While all of this is core funded, I'm always on the look out for external funding. The recent youth unemployment focus concentrated our energies on this agenda. Working in partnership with the Youth Service, we were successful with gaining external funding to target young NEETs. This gave us one of our biggest successes this year when the project went on to win the Youth Excellence Award in Employment and Training. Our employment and skills service in now being delivered via a former participant of this project.







It is important to gather research and intelligence from service users about what we deliver and how it impacts on tenants' lives. This aspect is the 'value added' element that we have captured in our work. From this intelligence we have devised the Basic Skills Continuum which can basically demonstrate how, as the basic skills of individuals grow, so does their confidence. See the continuum below for a better understanding... it works for us!

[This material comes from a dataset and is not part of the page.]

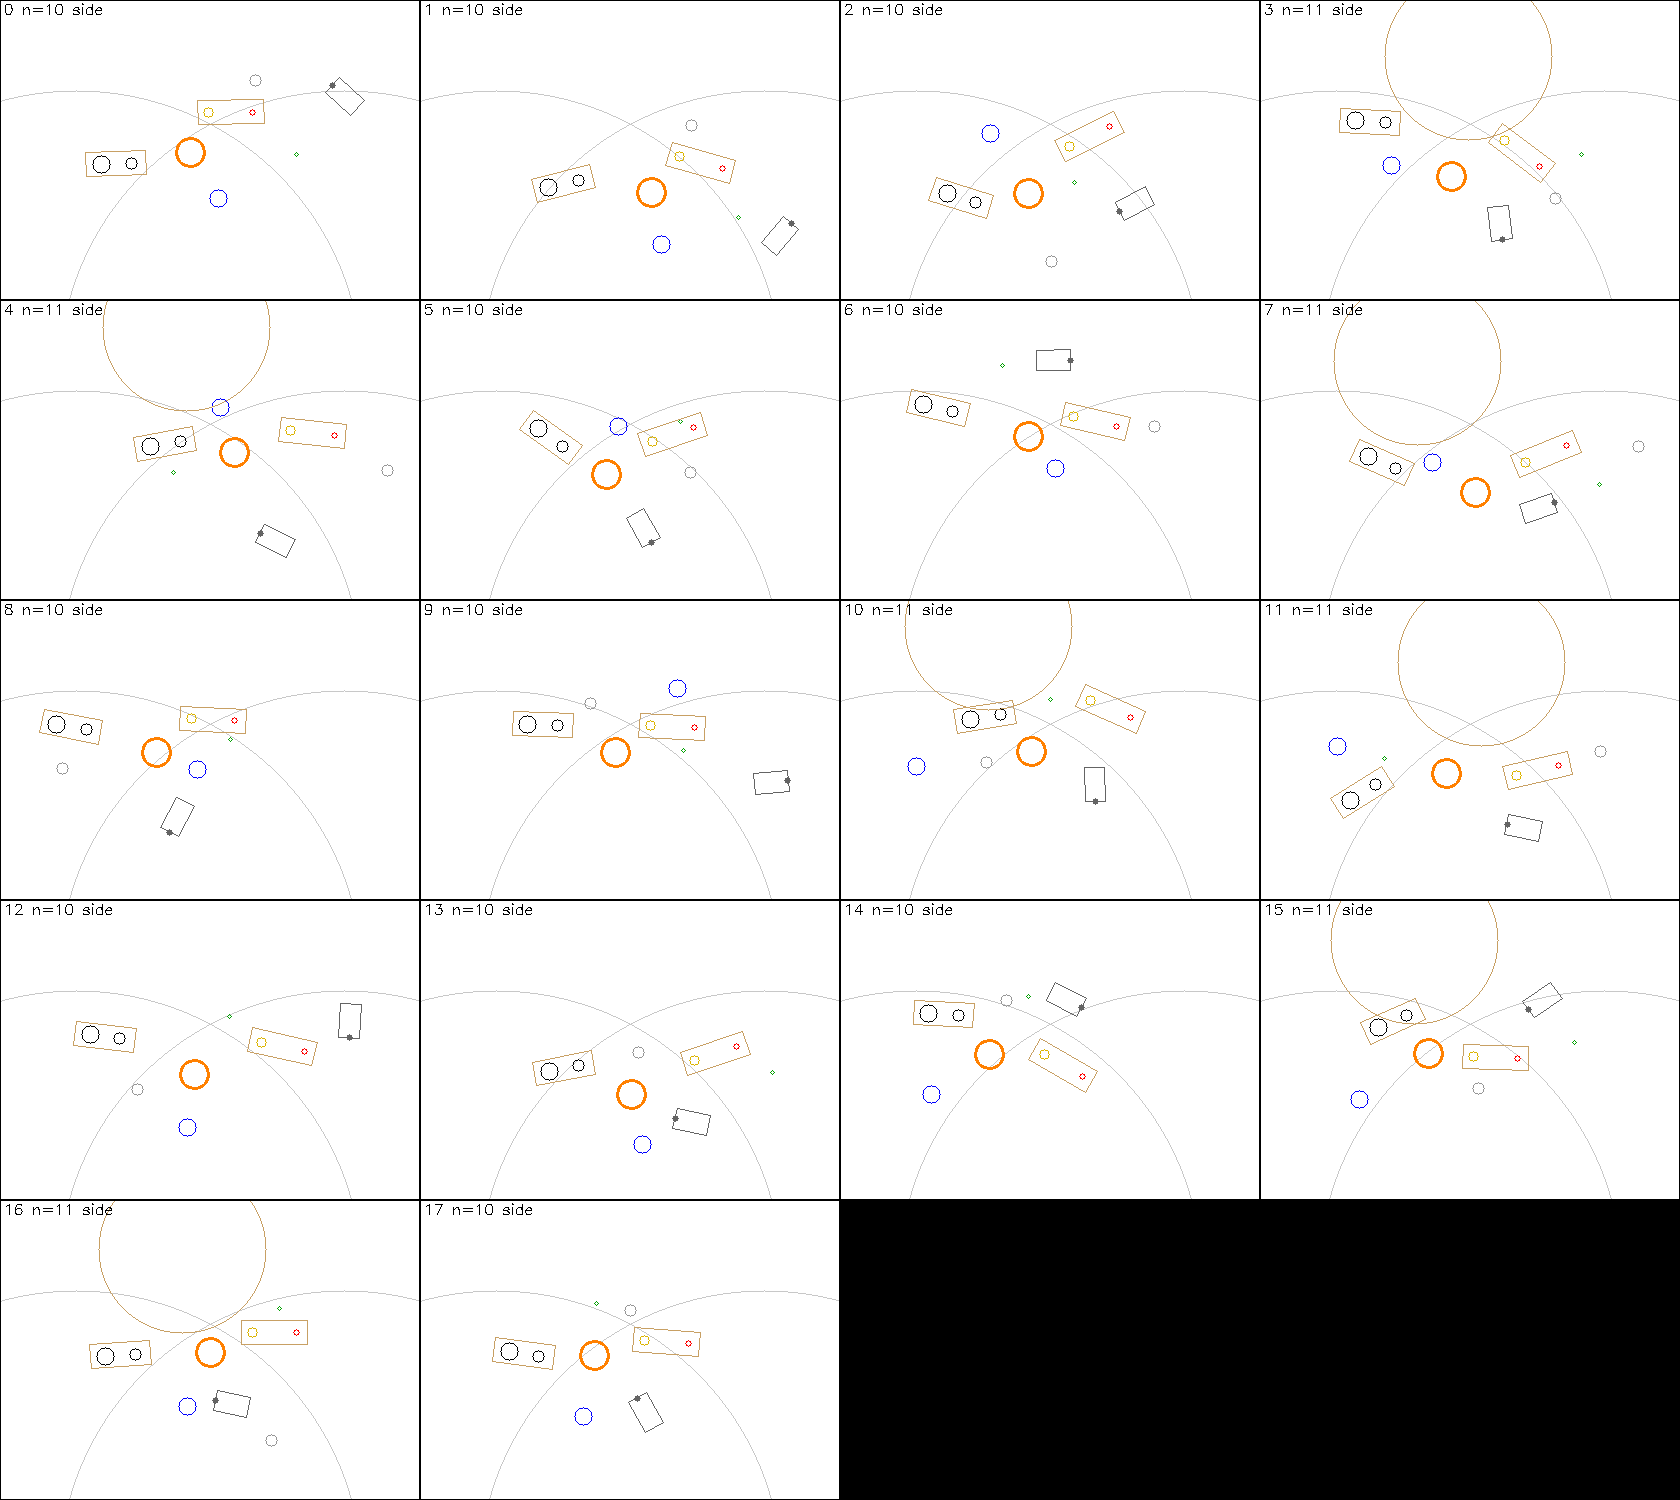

In my view, I think it is important for the housing sector to develop action research projects that measure impact and learning. Are we not best placed to pioneer some potentially exciting Employment and Anti Poverty action research?

During Employment and Skills Week our team has been out delivering our services in clients' homes using the tools mentioned. Service users are almost always anxious to see the end goal. In many cases, it is employment opportunities or skill courses. To this end, each year MHA hosts the Monmouthshire Employment and Skills Fayre in partnership with the Monmouthshire BEST partnership, which has over 30 exhibitors in attendance from employers to training providers. Our last fayre drew in 440 local residents and offered real time opportunities. The importance of providing one to one support must also be met with access to opportunities. This shows service users that the end goal is now in sight and can be reached!

Our aspirational journey over the last 3 years has been frightfully busy and we've developed the service and tweaked it as we go along, learning lessons. 

Having supported 302 tenants with employment and training over the last 3 years, our outcomes include:

· 24 tenants into employment
· 22 young NEETs into employment
· 90 volunteering placements
· 92 tenants completed courses
· 36 currently enrolled on courses

I think we are beginning to feel that Building Experience, Promoting Education and Raising Aspirations were/are the right thematic principles for us to adopt.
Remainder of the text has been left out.